I had plans to jump on the AI/ML bandwagon. Not doing that. I had plans to do a netbooting Raspberry Pi cluster running Kubernetes. Not doing that. I had plans to set up a wireguard tunnel from Linode so I could access the machines on my home network from school or anywhere else. Not doing that. I had plans to build an XCP-ng machine that would host NAS(I know, bad idea), plus a VFIO gaming VM, plus dev sites, and so on. Not doing that either.

These are all great projects that I wouldn’t discourage anyone interested in these areas from pursuing, but that’s not going to be me. To that end, the homelab is in need of some serious reorganization.

So, I have plans. I’m planning things. I’m not just building a nifty machine because I want one.

I’m not. Really. I mean it.

Wait… did I just say “reorganization” when I meant “ruthless cutting to the bone”? Ugh. Yuck. Gak. You see? This is why I need to leave the corporate life behind.

The Purge Begins

Over the past few weeks I’ve been selling many of the components I no longer need.


There were some switches, some fans, some spinning rust, a pair of speakers, a few HBAs, a few solid state drives, a pair of 2080 Ti’s, a 3970X, a 7232P, a TRX40 motherboard, a set of ECC DDR4 dimms, a few 40GbE nics, a bramble of Raspberry Pi’s, 128GB of DDR4, a Unfi AP, and way too many RJ-45 transceivers.

Yeah for a while there I had shit everywhere. Many leftover amazon boxes and an alarming amount of bubble wrap was employed here. At least this time I managed to start selling the old stuff before buying the new stuff.

I mean, I haven’t sold all the old stuff(yet), but I’m still calling that a win.

So, of course the first thing I buy is more hardware.

The New Machine

I don’t want to build an entire machine just for gaming that’ll sit idle most of the time. I like to compartmentalize things into VMs for easy backup and restore in case something dies, and I don’t see myself being able to get rid of windows altogether any time soon, so that all means I’m not done with virtualization or VFIO.


But…

download (1)

I may have waffled a bit on my choice of components. :yay:

waffle waffle waffle

Specs:
New stuff:
Ryzen 7 5700G
Noctua NH-L9x65 cooler
be quiet! Dark Rock Pro 4 cooler
ASRock B550M PRO4
ASRock X570S Riptide
Gigabyte X570S Aorus Pro AX
128GB DDR4 3600
EVGA SuperNOVA 850 GM
XFX Speedster SWFT 319 Radeon 6800 XT
Seasonic Focus SGX-750 750W SFX PSU
Lian Li O11 Dynamic Mini
2 x be quiet! Silent Wings 4 140mm PWM intake fans
1 x be quiet! Silent Wings 4 120mm PWM intake fan
1 x be quiet! Silent Wings 4 120mm PWM exhaust fan
Intel X550-T2 10g nic

Reused stuff:
4TB Rocket Q4 NVMe SSD
2 x Sabrent 1TB Rocket Q4 NVMe SSD
Kioxia 960gb CD6-R NVMe SSD
2 x 1TB WD Blue SATA SSD
2 x Intel 960GB D3-S4510 SSD.
EVGA GeForce RTX 3070 XC3
Intel X520-DA2 with 10g rj-45 transceiver(rip)
1 x Noctua NF-F12 iPPC 3000 PWM exhaust fan

I waffled on fans. I had already sold two of the three Noctua fans I had before deciding to do this build which required me to buy some new fans. The third one I later found had developed an annoying buzzing noise which I didn’t notice while it was in the closet.

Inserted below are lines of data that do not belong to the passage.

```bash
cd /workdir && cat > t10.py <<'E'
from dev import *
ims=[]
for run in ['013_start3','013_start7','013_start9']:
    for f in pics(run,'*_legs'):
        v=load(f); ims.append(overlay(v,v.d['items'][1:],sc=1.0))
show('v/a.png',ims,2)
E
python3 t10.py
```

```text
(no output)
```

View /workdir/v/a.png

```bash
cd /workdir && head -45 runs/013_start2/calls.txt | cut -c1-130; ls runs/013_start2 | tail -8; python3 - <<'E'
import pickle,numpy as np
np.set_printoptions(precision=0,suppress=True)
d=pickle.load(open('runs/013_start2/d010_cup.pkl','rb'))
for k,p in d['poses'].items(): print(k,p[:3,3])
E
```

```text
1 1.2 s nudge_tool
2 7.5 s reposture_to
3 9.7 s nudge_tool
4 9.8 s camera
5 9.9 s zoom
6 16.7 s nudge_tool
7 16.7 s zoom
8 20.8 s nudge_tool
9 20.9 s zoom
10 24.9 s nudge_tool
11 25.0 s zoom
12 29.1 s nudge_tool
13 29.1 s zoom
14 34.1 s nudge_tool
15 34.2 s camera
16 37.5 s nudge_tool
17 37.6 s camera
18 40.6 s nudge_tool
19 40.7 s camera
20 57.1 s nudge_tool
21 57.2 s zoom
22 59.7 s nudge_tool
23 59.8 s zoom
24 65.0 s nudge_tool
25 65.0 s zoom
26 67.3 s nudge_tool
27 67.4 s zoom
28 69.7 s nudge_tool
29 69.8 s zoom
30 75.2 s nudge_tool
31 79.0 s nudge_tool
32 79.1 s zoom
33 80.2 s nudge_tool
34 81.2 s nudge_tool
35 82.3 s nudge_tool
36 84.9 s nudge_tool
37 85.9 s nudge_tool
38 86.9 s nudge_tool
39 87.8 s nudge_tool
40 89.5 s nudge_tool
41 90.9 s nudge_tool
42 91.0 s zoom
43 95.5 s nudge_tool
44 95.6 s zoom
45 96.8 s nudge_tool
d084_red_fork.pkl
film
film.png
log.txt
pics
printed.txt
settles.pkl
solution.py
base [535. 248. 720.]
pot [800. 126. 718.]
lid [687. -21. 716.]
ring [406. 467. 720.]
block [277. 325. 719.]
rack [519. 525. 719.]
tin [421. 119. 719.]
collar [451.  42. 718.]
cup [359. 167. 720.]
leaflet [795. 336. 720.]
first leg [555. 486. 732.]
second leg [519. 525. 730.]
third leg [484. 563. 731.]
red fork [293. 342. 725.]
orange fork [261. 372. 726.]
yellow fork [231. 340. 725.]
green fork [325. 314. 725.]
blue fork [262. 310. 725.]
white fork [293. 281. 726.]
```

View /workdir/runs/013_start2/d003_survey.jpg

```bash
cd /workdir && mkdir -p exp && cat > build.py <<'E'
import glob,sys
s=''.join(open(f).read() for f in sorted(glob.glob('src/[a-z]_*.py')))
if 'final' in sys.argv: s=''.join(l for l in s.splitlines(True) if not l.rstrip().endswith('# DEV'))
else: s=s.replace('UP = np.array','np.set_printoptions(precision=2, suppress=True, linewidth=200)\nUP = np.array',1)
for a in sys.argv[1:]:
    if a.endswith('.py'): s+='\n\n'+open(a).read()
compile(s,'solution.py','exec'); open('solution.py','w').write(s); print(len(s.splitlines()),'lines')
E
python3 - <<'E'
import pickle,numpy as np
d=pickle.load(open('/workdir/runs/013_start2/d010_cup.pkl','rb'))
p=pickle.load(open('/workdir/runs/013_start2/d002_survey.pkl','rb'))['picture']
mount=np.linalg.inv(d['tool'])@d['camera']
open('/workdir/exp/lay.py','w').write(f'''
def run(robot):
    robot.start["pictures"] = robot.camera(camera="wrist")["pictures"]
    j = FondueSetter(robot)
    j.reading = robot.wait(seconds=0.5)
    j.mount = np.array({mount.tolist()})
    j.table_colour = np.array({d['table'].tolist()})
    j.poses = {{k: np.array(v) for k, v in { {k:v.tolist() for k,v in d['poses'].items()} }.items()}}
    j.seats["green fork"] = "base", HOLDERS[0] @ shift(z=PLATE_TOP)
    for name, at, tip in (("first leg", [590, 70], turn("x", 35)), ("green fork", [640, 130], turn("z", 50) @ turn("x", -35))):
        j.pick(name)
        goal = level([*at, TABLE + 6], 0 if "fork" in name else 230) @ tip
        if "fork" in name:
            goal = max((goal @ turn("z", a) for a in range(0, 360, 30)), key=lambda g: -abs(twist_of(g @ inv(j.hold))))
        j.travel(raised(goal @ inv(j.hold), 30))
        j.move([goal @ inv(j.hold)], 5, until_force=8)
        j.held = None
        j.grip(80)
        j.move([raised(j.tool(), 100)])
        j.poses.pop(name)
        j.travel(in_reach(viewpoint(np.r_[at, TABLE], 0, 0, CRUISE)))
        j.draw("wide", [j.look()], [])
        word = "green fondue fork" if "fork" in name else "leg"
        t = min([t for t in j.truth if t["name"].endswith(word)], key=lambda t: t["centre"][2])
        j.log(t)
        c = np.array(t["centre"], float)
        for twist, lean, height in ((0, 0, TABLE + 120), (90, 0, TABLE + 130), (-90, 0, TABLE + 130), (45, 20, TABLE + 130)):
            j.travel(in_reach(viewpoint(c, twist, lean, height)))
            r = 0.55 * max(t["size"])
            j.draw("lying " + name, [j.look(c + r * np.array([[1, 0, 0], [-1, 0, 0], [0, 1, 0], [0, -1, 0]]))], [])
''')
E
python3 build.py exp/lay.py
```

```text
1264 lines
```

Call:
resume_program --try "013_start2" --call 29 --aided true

I waffled on the motherboard once. At first I went with a uATX board so I could have a second PCIe slot for the 10g nic, then I went with the X570S Riptide from Asrock. There’s a minimum of shenanigans with this board in regards to which slots are affected depending on how you populate the others. The last two SATA ports are disabled if you’re using all the M.2 slots, but I only have four drive bays in this case anyway. The main reason for waffling was I wanted a third PCIe slot for the Kioxia SSD. I’m almost ensuring a bottleneck at the chipset with this much storage behind it, but if it’s worth doing then it’s worth overdoing. Thanks Mythbusters.

And chipset fans are annoying. That’s right. I said it.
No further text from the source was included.